His big blue eyes were so sad maybe because of how i was wasting away. One day i skipped lesson (i always did) and went work instead, little did i know he was there ( I forgot he didn’t have school , a day off ) & we had this huge argument outside of course. He then finally shouted out ' you’re not eating , please don't do this , i don't want you to go ' and ' why do you always go to the toilet , what are you doing there ?' i felt speechless & i don't know why but i collapsed.
I woke up in the hospital bed with tubes and straps around me it was scary but i felt too weak to move or speak. i saw my mother crying outside & brother i think starstruck and sister for once wasn't making a mess. and my boyfriend (the beautiful one: D) outside eyed all red, shaking and looking at me. I was diagnosed with bulimia nervosa with anorexic tendencies & depression. it was hard you know.
They said how i weighed X pounds and how i dropped X pounds in only couple of months. My boyfriend thought he was to blame when he wasn't which made me more upset. I then stayed there and he'd visit me and smile gently and hug me & help me as much he would. He'd make me laugh and wouldn't push me to do stuff i didn't want to.

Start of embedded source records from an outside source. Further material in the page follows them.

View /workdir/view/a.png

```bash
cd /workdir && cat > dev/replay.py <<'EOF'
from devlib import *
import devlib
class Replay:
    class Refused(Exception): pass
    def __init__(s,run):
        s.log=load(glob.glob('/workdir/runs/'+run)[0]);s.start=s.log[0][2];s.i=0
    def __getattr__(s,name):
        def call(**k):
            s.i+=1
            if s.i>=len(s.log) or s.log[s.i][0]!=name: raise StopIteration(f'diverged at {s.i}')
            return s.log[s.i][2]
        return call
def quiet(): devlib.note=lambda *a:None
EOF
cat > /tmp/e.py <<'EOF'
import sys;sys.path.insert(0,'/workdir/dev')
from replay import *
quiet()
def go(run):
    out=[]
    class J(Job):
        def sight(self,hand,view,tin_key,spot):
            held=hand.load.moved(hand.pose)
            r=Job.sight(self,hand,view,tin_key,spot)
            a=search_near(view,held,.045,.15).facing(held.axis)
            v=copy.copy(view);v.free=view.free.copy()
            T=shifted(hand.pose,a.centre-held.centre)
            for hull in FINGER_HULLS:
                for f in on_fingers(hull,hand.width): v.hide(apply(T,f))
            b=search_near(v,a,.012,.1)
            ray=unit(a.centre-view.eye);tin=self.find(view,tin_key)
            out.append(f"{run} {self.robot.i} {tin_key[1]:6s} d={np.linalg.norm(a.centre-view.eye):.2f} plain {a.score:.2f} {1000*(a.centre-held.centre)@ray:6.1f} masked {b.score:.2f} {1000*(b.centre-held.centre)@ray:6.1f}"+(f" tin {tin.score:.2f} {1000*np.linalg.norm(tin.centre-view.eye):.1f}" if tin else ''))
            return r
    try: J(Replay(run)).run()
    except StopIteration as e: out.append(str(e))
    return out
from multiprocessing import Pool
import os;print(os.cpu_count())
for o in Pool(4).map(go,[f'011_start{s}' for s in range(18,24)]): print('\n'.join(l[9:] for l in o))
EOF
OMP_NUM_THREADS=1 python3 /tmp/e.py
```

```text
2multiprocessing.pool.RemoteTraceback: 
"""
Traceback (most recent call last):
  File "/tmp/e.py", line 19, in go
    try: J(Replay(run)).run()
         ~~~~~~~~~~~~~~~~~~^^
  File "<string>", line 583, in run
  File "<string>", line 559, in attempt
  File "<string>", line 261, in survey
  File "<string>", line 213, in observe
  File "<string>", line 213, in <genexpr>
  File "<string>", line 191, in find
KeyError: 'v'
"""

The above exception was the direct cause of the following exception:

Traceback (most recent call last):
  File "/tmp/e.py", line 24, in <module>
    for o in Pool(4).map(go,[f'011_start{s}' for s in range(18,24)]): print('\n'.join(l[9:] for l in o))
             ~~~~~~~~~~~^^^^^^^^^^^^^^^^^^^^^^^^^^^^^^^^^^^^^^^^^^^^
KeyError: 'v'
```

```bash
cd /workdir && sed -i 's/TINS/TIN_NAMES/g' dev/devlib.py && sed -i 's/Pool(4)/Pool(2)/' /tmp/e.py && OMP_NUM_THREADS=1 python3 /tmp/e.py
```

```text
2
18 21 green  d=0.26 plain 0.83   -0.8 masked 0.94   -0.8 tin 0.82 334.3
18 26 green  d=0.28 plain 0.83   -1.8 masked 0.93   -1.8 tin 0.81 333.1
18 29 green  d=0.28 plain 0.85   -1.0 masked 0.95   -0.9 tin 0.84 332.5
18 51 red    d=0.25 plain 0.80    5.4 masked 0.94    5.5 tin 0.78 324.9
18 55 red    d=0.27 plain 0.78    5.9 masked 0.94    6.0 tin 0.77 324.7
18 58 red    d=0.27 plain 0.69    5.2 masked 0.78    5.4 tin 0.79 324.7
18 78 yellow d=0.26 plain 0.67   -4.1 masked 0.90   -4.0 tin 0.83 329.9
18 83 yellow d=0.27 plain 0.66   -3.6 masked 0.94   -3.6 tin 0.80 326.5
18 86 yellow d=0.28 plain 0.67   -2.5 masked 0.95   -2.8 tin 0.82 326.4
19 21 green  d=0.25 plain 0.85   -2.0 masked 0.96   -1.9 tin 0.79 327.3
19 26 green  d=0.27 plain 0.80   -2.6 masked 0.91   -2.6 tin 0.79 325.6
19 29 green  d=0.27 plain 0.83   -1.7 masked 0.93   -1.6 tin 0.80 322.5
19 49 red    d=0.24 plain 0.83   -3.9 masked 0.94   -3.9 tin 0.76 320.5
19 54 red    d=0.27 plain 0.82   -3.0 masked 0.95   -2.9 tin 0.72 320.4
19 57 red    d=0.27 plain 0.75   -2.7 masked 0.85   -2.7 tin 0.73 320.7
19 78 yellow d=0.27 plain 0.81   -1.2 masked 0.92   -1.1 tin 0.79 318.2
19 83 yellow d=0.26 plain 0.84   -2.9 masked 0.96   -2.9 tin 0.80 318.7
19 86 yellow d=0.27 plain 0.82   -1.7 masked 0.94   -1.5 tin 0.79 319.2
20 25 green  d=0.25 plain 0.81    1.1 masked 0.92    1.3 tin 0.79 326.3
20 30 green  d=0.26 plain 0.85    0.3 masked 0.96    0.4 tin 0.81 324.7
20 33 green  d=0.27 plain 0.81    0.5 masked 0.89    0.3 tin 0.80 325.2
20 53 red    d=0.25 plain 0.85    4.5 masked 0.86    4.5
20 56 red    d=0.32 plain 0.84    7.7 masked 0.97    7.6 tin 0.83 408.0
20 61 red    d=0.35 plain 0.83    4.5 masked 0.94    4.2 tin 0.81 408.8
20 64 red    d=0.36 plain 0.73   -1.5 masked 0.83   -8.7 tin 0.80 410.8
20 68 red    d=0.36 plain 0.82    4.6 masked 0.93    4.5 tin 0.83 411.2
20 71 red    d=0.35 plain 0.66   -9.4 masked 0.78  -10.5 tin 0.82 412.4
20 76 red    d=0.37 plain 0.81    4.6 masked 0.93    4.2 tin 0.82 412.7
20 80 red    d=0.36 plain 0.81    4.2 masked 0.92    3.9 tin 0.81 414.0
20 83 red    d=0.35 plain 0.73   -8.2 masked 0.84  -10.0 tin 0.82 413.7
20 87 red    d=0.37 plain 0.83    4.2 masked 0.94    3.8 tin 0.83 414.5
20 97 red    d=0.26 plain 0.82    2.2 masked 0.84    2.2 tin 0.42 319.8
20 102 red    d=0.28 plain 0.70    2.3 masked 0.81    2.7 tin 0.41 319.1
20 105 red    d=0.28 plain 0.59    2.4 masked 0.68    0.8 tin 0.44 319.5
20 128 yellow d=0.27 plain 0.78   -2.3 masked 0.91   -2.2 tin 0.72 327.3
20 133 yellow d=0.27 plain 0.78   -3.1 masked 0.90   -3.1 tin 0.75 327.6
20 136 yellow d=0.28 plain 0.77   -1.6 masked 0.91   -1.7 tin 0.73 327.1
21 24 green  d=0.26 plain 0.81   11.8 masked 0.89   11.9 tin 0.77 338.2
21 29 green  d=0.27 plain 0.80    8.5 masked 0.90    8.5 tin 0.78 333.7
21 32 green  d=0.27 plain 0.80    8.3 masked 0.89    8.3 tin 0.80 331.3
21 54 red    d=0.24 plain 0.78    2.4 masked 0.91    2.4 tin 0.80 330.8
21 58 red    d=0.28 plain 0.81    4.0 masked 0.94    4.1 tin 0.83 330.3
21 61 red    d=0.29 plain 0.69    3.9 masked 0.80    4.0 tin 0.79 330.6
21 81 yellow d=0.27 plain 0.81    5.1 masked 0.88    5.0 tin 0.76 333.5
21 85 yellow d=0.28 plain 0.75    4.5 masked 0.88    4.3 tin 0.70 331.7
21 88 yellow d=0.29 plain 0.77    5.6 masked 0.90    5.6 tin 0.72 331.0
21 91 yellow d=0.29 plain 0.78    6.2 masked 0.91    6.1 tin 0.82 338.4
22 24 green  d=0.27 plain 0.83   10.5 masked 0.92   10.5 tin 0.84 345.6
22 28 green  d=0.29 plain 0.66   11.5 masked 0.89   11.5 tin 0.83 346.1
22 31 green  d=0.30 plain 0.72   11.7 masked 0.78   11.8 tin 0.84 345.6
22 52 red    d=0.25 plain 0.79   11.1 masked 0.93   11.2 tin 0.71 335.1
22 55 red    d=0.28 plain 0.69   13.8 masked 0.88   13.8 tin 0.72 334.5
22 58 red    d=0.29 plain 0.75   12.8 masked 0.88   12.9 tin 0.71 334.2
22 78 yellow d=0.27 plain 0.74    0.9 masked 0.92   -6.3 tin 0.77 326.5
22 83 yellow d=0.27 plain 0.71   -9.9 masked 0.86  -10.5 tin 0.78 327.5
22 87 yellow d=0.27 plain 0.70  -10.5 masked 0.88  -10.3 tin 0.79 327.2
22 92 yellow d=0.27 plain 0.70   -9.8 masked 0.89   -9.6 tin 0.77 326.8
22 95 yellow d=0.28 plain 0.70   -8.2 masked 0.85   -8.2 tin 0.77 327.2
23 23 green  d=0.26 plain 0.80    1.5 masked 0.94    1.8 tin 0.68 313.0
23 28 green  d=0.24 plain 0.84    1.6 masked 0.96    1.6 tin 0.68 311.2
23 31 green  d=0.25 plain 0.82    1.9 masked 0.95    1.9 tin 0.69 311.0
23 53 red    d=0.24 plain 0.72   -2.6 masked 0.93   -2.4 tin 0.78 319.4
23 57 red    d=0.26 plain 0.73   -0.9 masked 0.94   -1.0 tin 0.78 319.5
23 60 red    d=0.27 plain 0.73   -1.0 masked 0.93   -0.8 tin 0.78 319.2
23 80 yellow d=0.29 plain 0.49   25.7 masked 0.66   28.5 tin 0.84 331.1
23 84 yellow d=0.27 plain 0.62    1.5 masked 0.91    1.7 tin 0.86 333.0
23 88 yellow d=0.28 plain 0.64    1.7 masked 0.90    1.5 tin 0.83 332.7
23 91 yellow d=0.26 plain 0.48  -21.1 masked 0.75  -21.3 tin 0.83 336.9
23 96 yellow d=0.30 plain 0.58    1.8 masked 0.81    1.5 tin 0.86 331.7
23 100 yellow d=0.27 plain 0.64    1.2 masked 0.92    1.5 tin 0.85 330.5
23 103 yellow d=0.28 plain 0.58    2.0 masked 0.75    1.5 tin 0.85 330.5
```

I guess it was very hard for him when he saw me crying when i wanted to purge and restrict. this made me cry which made me feel like shit.
I then went home after was at good weight but straight away start exercising , my bf saw that and had a long talk with me about how i should stop and stuff i fighted but eventually i gave ( after several days ) right now I’m trying to recover but it's really hard. I'm getting help from family, friends & boyfriend. My mother found a boyfriend and she finally complete, brother taking law as well as football & sister not being a bitch anymore ha-ha.